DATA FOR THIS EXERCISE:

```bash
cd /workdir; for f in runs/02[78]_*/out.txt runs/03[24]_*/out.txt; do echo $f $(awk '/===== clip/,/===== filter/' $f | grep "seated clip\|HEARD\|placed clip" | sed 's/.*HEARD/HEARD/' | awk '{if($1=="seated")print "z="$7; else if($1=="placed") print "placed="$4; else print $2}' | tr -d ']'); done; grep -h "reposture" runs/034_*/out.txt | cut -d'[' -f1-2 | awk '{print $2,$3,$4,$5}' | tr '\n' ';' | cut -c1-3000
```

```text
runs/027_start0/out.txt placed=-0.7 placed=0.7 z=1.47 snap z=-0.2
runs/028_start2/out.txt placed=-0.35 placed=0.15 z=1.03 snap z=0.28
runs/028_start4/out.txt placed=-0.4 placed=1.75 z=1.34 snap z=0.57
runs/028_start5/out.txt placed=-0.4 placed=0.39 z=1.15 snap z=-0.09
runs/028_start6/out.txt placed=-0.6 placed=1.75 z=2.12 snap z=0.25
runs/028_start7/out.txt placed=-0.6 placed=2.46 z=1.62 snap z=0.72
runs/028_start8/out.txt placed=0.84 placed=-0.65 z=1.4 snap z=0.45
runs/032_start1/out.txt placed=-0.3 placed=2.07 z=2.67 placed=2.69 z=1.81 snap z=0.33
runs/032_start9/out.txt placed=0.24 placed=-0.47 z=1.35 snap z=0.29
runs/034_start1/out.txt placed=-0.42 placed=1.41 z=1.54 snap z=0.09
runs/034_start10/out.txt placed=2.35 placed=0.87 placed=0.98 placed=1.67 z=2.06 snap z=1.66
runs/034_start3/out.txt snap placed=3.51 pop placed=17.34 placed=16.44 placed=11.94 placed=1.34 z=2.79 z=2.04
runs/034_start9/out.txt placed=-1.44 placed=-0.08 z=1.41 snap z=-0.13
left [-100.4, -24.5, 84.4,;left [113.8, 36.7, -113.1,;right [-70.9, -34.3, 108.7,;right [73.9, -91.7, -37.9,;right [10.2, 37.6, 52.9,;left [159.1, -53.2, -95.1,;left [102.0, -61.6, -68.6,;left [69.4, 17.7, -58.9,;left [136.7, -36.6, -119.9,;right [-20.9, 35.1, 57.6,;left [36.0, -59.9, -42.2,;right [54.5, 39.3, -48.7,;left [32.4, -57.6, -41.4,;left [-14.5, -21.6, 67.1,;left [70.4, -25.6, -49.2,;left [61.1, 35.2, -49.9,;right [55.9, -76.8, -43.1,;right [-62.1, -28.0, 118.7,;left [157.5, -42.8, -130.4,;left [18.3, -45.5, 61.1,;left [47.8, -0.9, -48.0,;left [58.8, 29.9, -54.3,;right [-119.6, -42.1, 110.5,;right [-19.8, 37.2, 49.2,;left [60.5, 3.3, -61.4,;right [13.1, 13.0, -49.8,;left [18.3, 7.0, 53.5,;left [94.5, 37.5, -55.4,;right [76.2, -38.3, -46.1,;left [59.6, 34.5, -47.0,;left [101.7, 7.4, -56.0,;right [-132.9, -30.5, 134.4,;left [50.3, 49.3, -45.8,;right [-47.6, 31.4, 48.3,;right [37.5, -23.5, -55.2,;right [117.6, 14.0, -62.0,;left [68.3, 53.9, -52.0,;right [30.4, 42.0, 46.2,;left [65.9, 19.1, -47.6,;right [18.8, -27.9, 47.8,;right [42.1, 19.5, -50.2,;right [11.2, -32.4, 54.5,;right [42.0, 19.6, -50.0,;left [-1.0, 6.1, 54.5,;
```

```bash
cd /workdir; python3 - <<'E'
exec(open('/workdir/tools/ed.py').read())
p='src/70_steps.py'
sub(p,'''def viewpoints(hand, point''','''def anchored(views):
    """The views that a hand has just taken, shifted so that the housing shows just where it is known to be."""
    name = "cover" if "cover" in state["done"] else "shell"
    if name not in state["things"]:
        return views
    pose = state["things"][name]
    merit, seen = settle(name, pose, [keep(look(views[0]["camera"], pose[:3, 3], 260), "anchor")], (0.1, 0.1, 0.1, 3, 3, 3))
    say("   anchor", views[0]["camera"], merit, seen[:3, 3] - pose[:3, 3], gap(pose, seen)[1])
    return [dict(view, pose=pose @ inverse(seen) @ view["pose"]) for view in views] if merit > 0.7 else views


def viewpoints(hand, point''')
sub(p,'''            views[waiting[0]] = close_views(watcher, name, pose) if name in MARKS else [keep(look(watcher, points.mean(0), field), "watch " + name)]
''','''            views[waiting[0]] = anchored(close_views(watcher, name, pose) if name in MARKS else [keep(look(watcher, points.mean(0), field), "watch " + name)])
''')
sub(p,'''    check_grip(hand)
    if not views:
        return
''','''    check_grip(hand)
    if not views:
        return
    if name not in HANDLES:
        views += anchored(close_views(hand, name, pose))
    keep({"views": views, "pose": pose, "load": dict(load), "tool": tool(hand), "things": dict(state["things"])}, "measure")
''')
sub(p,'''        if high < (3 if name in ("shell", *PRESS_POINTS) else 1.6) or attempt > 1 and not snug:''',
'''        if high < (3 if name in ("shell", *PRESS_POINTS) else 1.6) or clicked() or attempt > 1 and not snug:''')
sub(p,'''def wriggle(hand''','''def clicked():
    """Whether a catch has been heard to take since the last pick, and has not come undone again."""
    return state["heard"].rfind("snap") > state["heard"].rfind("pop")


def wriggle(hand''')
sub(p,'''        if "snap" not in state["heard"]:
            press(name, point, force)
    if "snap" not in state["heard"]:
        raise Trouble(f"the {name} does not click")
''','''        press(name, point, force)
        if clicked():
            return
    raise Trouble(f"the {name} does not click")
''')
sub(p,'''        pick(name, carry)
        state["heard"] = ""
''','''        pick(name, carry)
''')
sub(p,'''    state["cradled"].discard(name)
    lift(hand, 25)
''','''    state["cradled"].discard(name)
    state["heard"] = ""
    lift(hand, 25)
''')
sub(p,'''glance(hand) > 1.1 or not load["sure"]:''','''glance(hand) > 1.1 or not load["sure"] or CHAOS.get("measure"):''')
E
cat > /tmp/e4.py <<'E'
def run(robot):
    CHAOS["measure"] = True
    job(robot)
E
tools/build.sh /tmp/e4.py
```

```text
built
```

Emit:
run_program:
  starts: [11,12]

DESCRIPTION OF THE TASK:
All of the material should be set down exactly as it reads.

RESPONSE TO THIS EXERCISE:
```bash
cd /workdir; for f in runs/02[78]_*/out.txt runs/03[24]_*/out.txt; do echo $f $(awk '/===== clip/,/===== filter/' $f | grep "seated clip\|HEARD\|placed clip" | sed 's/.*HEARD/HEARD/' | awk '{if($1=="seated")print "z="$7; else if($1=="placed") print "placed="$4; else print $2}' | tr -d ']'); done; grep -h "reposture" runs/034_*/out.txt | cut -d'[' -f1-2 | awk '{print $2,$3,$4,$5}' | tr '\n' ';' | cut -c1-3000
```

```text
runs/027_start0/out.txt placed=-0.7 placed=0.7 z=1.47 snap z=-0.2
runs/028_start2/out.txt placed=-0.35 placed=0.15 z=1.03 snap z=0.28
runs/028_start4/out.txt placed=-0.4 placed=1.75 z=1.34 snap z=0.57
runs/028_start5/out.txt placed=-0.4 placed=0.39 z=1.15 snap z=-0.09
runs/028_start6/out.txt placed=-0.6 placed=1.75 z=2.12 snap z=0.25
runs/028_start7/out.txt placed=-0.6 placed=2.46 z=1.62 snap z=0.72
runs/028_start8/out.txt placed=0.84 placed=-0.65 z=1.4 snap z=0.45
runs/032_start1/out.txt placed=-0.3 placed=2.07 z=2.67 placed=2.69 z=1.81 snap z=0.33
runs/032_start9/out.txt placed=0.24 placed=-0.47 z=1.35 snap z=0.29
runs/034_start1/out.txt placed=-0.42 placed=1.41 z=1.54 snap z=0.09
runs/034_start10/out.txt placed=2.35 placed=0.87 placed=0.98 placed=1.67 z=2.06 snap z=1.66
runs/034_start3/out.txt snap placed=3.51 pop placed=17.34 placed=16.44 placed=11.94 placed=1.34 z=2.79 z=2.04
runs/034_start9/out.txt placed=-1.44 placed=-0.08 z=1.41 snap z=-0.13
left [-100.4, -24.5, 84.4,;left [113.8, 36.7, -113.1,;right [-70.9, -34.3, 108.7,;right [73.9, -91.7, -37.9,;right [10.2, 37.6, 52.9,;left [159.1, -53.2, -95.1,;left [102.0, -61.6, -68.6,;left [69.4, 17.7, -58.9,;left [136.7, -36.6, -119.9,;right [-20.9, 35.1, 57.6,;left [36.0, -59.9, -42.2,;right [54.5, 39.3, -48.7,;left [32.4, -57.6, -41.4,;left [-14.5, -21.6, 67.1,;left [70.4, -25.6, -49.2,;left [61.1, 35.2, -49.9,;right [55.9, -76.8, -43.1,;right [-62.1, -28.0, 118.7,;left [157.5, -42.8, -130.4,;left [18.3, -45.5, 61.1,;left [47.8, -0.9, -48.0,;left [58.8, 29.9, -54.3,;right [-119.6, -42.1, 110.5,;right [-19.8, 37.2, 49.2,;left [60.5, 3.3, -61.4,;right [13.1, 13.0, -49.8,;left [18.3, 7.0, 53.5,;left [94.5, 37.5, -55.4,;right [76.2, -38.3, -46.1,;left [59.6, 34.5, -47.0,;left [101.7, 7.4, -56.0,;right [-132.9, -30.5, 134.4,;left [50.3, 49.3, -45.8,;right [-47.6, 31.4, 48.3,;right [37.5, -23.5, -55.2,;right [117.6, 14.0, -62.0,;left [68.3, 53.9, -52.0,;right [30.4, 42.0, 46.2,;left [65.9, 19.1, -47.6,;right [18.8, -27.9, 47.8,;right [42.1, 19.5, -50.2,;right [11.2, -32.4, 54.5,;right [42.0, 19.6, -50.0,;left [-1.0, 6.1, 54.5,;
```

```bash
cd /workdir; python3 - <<'E'
exec(open('/workdir/tools/ed.py').read())
p='src/70_steps.py'
sub(p,'''def viewpoints(hand, point''','''def anchored(views):
    """The views that a hand has just taken, shifted so that the housing shows just where it is known to be."""
    name = "cover" if "cover" in state["done"] else "shell"
    if name not in state["things"]:
        return views
    pose = state["things"][name]
    merit, seen = settle(name, pose, [keep(look(views[0]["camera"], pose[:3, 3], 260), "anchor")], (0.1, 0.1, 0.1, 3, 3, 3))
    say("   anchor", views[0]["camera"], merit, seen[:3, 3] - pose[:3, 3], gap(pose, seen)[1])
    return [dict(view, pose=pose @ inverse(seen) @ view["pose"]) for view in views] if merit > 0.7 else views


def viewpoints(hand, point''')
sub(p,'''            views[waiting[0]] = close_views(watcher, name, pose) if name in MARKS else [keep(look(watcher, points.mean(0), field), "watch " + name)]
''','''            views[waiting[0]] = anchored(close_views(watcher, name, pose) if name in MARKS else [keep(look(watcher, points.mean(0), field), "watch " + name)])
''')
sub(p,'''    check_grip(hand)
    if not views:
        return
''','''    check_grip(hand)
    if not views:
        return
    if name not in HANDLES:
        views += anchored(close_views(hand, name, pose))
    keep({"views": views, "pose": pose, "load": dict(load), "tool": tool(hand), "things": dict(state["things"])}, "measure")
''')
sub(p,'''        if high < (3 if name in ("shell", *PRESS_POINTS) else 1.6) or attempt > 1 and not snug:''',
'''        if high < (3 if name in ("shell", *PRESS_POINTS) else 1.6) or clicked() or attempt > 1 and not snug:''')
sub(p,'''def wriggle(hand''','''def clicked():
    """Whether a catch has been heard to take since the last pick, and has not come undone again."""
    return state["heard"].rfind("snap") > state["heard"].rfind("pop")


def wriggle(hand''')
sub(p,'''        if "snap" not in state["heard"]:
            press(name, point, force)
    if "snap" not in state["heard"]:
        raise Trouble(f"the {name} does not click")
''','''        press(name, point, force)
        if clicked():
            return
    raise Trouble(f"the {name} does not click")
''')
sub(p,'''        pick(name, carry)
        state["heard"] = ""
''','''        pick(name, carry)
''')
sub(p,'''    state["cradled"].discard(name)
    lift(hand, 25)
''','''    state["cradled"].discard(name)
    state["heard"] = ""
    lift(hand, 25)
''')
sub(p,'''glance(hand) > 1.1 or not load["sure"]:''','''glance(hand) > 1.1 or not load["sure"] or CHAOS.get("measure"):''')
E
cat > /tmp/e4.py <<'E'
def run(robot):
    CHAOS["measure"] = True
    job(robot)
E
tools/build.sh /tmp/e4.py
```

```text
built
```

Emit:
run_program:
  starts: [11,12]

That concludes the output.